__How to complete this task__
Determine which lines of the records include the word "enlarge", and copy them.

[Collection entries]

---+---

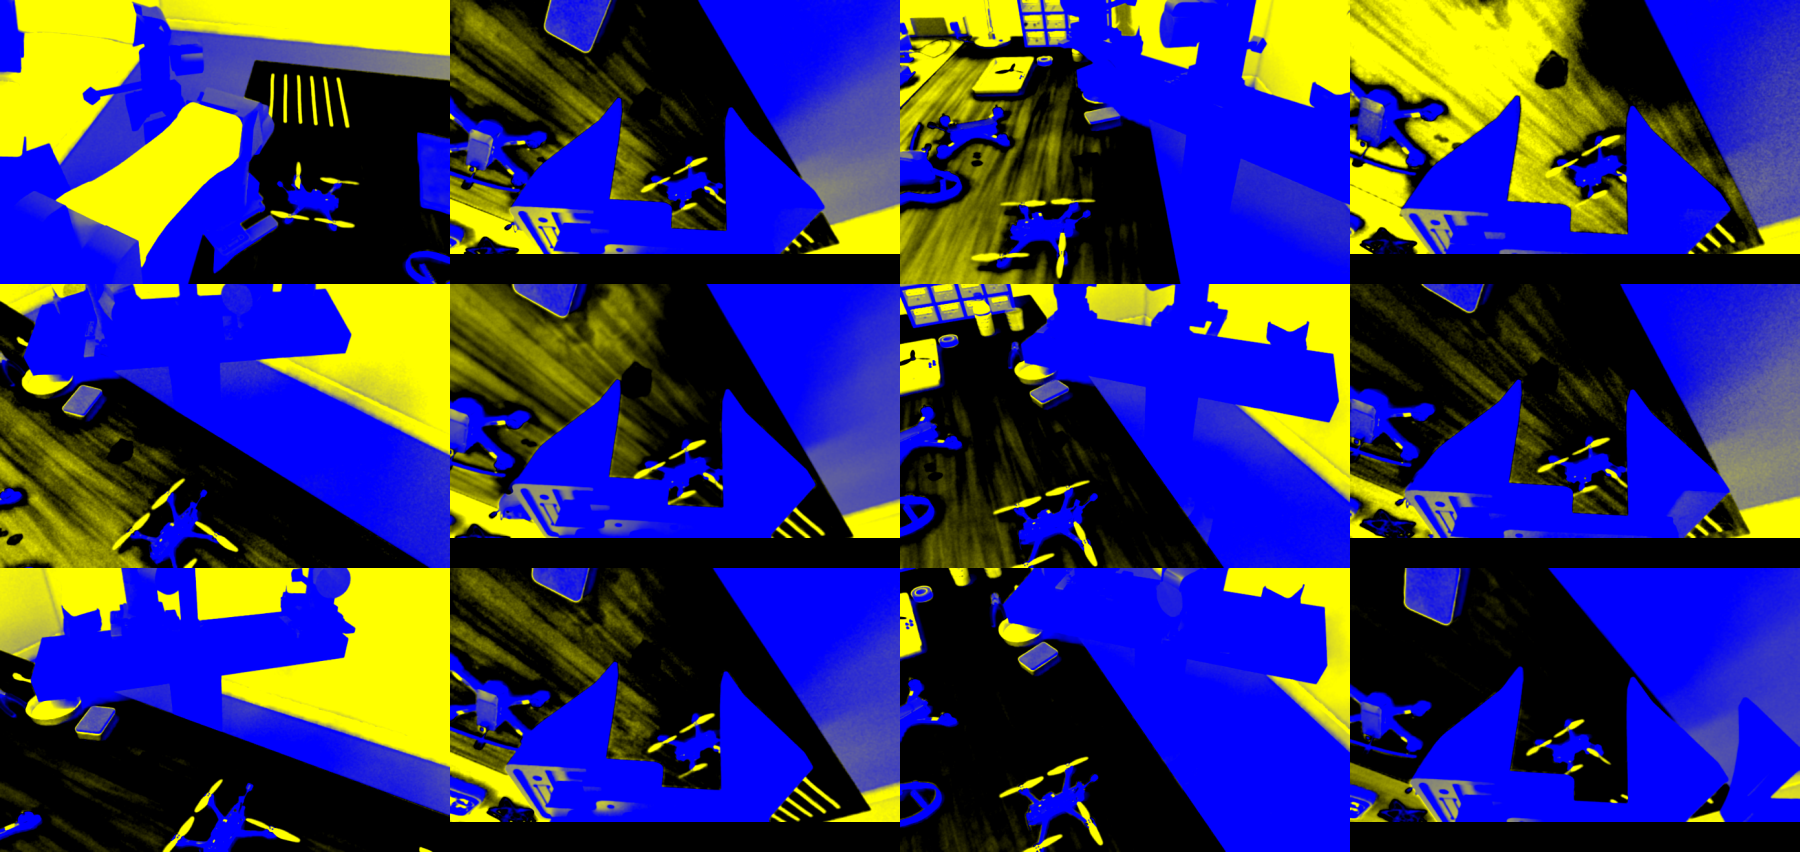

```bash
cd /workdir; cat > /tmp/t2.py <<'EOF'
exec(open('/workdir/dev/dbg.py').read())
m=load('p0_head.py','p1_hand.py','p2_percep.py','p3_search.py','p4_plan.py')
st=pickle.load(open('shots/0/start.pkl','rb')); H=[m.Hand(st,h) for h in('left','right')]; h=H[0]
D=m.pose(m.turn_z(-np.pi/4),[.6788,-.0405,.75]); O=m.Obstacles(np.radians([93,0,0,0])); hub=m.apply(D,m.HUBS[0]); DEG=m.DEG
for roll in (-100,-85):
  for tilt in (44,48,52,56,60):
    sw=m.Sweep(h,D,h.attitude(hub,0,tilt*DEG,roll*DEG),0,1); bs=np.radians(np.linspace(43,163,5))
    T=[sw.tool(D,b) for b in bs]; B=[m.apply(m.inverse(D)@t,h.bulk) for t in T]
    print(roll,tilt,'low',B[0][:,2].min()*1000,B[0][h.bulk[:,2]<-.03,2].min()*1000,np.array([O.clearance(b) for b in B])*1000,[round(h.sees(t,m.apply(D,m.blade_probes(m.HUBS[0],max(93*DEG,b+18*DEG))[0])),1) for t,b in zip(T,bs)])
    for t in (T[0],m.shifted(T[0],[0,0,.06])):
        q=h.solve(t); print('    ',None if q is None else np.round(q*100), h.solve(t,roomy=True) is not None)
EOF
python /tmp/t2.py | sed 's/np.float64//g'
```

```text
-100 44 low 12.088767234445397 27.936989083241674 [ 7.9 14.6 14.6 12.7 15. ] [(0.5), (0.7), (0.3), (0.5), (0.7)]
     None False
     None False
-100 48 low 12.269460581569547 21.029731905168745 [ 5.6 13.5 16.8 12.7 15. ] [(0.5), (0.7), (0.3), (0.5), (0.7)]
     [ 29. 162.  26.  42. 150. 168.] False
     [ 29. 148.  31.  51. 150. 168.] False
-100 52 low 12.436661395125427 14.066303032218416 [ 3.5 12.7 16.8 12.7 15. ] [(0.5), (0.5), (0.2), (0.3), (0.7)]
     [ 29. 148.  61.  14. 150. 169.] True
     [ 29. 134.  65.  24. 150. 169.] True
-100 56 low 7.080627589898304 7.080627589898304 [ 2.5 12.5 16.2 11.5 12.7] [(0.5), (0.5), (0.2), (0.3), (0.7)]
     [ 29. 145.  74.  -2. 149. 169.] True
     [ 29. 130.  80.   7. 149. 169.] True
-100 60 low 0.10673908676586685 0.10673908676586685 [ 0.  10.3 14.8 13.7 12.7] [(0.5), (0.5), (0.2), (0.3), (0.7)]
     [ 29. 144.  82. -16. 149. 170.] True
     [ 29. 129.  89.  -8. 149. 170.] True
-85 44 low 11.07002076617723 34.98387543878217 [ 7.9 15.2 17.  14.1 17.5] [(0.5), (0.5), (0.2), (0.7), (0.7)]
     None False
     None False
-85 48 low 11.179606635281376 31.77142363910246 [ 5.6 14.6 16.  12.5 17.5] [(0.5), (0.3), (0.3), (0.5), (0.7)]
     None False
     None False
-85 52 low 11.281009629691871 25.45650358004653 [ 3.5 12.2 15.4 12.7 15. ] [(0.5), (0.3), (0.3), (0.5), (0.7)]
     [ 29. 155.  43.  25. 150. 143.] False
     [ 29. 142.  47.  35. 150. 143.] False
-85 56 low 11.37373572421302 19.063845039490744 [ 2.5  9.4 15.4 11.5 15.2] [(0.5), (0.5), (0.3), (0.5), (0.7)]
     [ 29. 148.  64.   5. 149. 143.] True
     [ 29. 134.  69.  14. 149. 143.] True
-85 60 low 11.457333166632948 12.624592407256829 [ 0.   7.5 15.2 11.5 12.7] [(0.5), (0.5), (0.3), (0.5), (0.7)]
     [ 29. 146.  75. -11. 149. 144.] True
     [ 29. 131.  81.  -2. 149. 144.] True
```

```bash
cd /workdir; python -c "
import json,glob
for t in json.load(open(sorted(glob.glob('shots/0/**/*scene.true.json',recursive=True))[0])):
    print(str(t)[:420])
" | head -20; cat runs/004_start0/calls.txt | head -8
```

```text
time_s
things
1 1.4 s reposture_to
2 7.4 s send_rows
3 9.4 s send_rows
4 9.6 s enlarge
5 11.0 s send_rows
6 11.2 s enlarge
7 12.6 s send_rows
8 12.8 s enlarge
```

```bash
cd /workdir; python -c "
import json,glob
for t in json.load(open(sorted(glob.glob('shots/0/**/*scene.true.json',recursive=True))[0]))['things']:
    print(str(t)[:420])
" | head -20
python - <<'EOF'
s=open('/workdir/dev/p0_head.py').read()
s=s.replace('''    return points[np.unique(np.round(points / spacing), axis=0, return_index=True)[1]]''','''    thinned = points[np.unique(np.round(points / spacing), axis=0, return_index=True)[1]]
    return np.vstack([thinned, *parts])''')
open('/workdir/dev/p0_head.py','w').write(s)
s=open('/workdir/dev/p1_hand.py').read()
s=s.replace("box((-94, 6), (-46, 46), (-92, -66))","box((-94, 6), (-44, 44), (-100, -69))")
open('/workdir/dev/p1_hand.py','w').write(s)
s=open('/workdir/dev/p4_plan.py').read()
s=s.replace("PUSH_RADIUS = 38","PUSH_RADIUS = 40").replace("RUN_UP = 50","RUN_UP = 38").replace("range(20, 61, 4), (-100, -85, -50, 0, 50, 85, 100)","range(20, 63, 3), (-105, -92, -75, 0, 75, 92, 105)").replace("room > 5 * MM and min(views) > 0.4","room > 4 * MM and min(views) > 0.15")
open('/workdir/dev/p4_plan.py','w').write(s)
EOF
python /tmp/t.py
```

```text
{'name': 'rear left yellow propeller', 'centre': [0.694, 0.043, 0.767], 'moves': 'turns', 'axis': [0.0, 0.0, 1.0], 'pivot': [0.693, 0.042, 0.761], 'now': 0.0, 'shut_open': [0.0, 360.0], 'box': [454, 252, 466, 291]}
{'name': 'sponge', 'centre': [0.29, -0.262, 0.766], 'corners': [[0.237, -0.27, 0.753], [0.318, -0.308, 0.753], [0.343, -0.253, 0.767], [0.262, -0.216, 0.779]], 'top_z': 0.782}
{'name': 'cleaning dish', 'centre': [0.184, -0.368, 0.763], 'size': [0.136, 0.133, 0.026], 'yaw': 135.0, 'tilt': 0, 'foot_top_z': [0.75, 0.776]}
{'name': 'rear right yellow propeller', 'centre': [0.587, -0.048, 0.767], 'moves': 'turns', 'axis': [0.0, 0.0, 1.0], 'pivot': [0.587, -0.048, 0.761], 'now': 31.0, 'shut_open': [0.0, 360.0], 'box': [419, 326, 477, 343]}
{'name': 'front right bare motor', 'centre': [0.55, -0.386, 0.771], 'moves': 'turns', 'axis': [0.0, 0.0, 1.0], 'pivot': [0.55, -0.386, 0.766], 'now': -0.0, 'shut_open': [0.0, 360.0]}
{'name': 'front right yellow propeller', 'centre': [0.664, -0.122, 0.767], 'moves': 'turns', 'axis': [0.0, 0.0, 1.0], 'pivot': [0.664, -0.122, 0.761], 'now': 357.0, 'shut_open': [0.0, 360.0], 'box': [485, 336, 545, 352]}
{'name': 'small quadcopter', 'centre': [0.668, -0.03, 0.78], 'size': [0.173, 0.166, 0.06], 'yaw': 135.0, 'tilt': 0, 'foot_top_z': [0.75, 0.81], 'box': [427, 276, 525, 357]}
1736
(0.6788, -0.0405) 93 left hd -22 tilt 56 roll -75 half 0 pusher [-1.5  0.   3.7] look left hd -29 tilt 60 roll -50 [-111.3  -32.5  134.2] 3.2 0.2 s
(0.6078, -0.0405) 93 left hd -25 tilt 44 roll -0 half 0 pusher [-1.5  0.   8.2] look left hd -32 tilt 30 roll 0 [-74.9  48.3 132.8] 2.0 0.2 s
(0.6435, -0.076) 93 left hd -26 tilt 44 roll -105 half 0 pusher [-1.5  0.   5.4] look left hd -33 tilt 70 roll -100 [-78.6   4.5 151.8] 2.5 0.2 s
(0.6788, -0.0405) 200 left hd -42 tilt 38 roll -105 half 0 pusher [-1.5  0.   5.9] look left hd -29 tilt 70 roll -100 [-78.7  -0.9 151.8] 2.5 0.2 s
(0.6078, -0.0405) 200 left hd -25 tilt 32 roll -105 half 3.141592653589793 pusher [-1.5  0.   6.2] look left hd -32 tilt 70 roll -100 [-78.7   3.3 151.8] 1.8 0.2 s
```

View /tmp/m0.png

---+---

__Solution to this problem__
4 9.6 s enlarge
6 11.2 s enlarge
8 12.8 s enlarge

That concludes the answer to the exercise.